How is the CORS configuration different than the default spring-cloud-gateway way of doing so? e.g.

spring:
  cloud:
    gateway:
      globalcors:
        cors-configurations:
          '[/**]':
            allowedOrigins: "https://docs.spring.io"
            allowedMethods:
            - GET

See https://docs.spring.io/spring-cloud-gateway/reference/spring-cloud-gateway/cors-configuration.html

pmauduit commented 11 months ago

How is the CORS configuration different than the default spring-cloud-gateway way of doing so? e.g.

I missed that, sorry. But if we go through official yaml configuration, shall we remove the java calls to http.cors().enable()/disable() ? I am not sure which one will take precedence.

It makes totally sense to me to rely on what spring already provides anyway.

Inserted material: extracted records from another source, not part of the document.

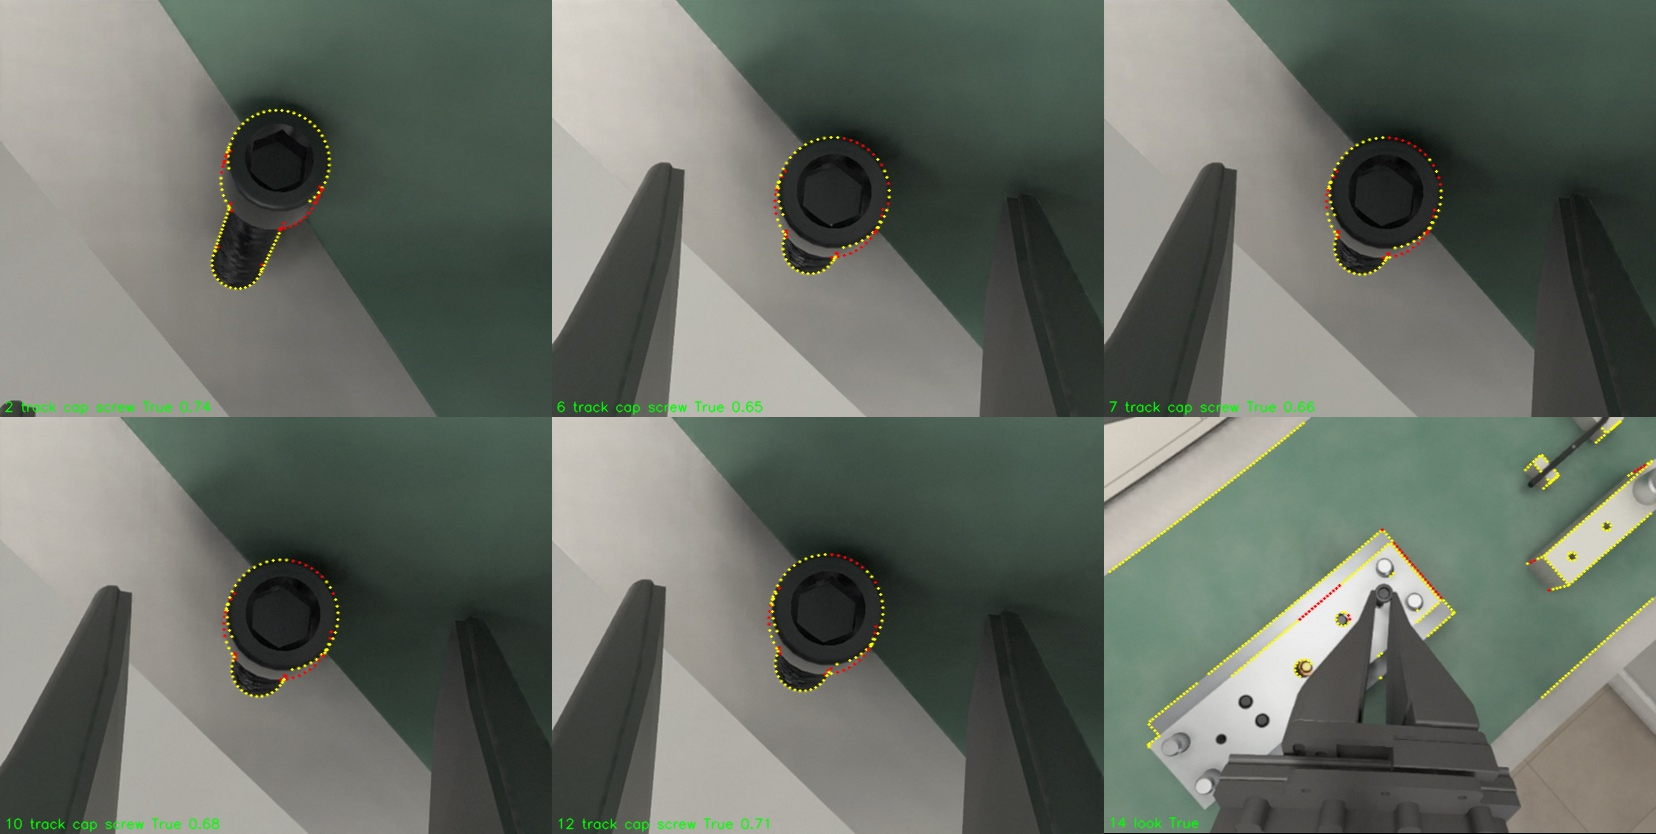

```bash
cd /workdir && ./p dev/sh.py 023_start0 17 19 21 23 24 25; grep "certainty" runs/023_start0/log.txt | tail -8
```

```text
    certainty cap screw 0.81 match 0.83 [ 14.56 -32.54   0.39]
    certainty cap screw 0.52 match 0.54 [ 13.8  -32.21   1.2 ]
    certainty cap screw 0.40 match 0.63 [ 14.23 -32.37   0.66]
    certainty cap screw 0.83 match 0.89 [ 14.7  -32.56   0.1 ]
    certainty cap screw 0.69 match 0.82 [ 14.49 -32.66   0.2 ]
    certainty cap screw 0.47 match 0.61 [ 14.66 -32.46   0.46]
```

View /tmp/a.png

pmauduit commented 11 months ago

okay, stripping the http.cors().csrf() java configuration runtime-tested with the following config locally:

spring:
  cloud:
    gateway:
      globalcors:
        cors-configurations:
          '[/**]':
            allowedOrigins: "*"
            allowedHeaders: "*"
            allowedMethods: "*"

The following curl payload returns indeed a 200 - ok:

 curl 'http://localhost:8080/geonetwork/srv/api/search/records/_search?bucket=bucket' \                                                    2023-10-18 17:55:48 pmauduit pts/7
  -X 'OPTIONS' \
  -H 'authority: localhost:8080' \
  -H 'accept: */*' \
  -H 'accept-language: en-US,en;q=0.9,fr;q=0.8,de;q=0.7' \
  -H 'access-control-request-headers: content-type' \
  -H 'access-control-request-method: POST' \
  -H 'origin: https://dev.datagrandest.fr' \
  -H 'referer: https://dev.datagrandest.fr/' \
  -H 'sec-fetch-dest: empty' \
  -H 'sec-fetch-mode: cors' \
  -H 'sec-fetch-site: cross-site' \
  -H 'user-agent: Mozilla/5.0 (X11; Linux x86_64) AppleWebKit/537.36 (KHTML, like Gecko) Chrome/116.0.0.0 Safari/537.36' \
  --compressed -i
HTTP/1.1 200 OK
Vary: Origin
Vary: Access-Control-Request-Method
Vary: Access-Control-Request-Headers
Access-Control-Allow-Origin: *
Access-Control-Allow-Methods: POST
Access-Control-Allow-Headers: content-type
Cache-Control: no-cache, no-store, max-age=0, must-revalidate
Pragma: no-cache
Expires: 0
X-Content-Type-Options: nosniff
X-Frame-Options: DENY
X-XSS-Protection: 1 ; mode=block
Referrer-Policy: no-referrer
content-length: 0

Funny thing is that if I revert my java modification, the configuration stays valid and I am able to get "200 - OK" status, without touching the Java code (which does not really make sense, because with http.csrf().disabled().cors.disabled() I'd have expected it to be disabled.

@groldan does removing the related Java code make sense to you ? As we can use the yaml configuration anyway.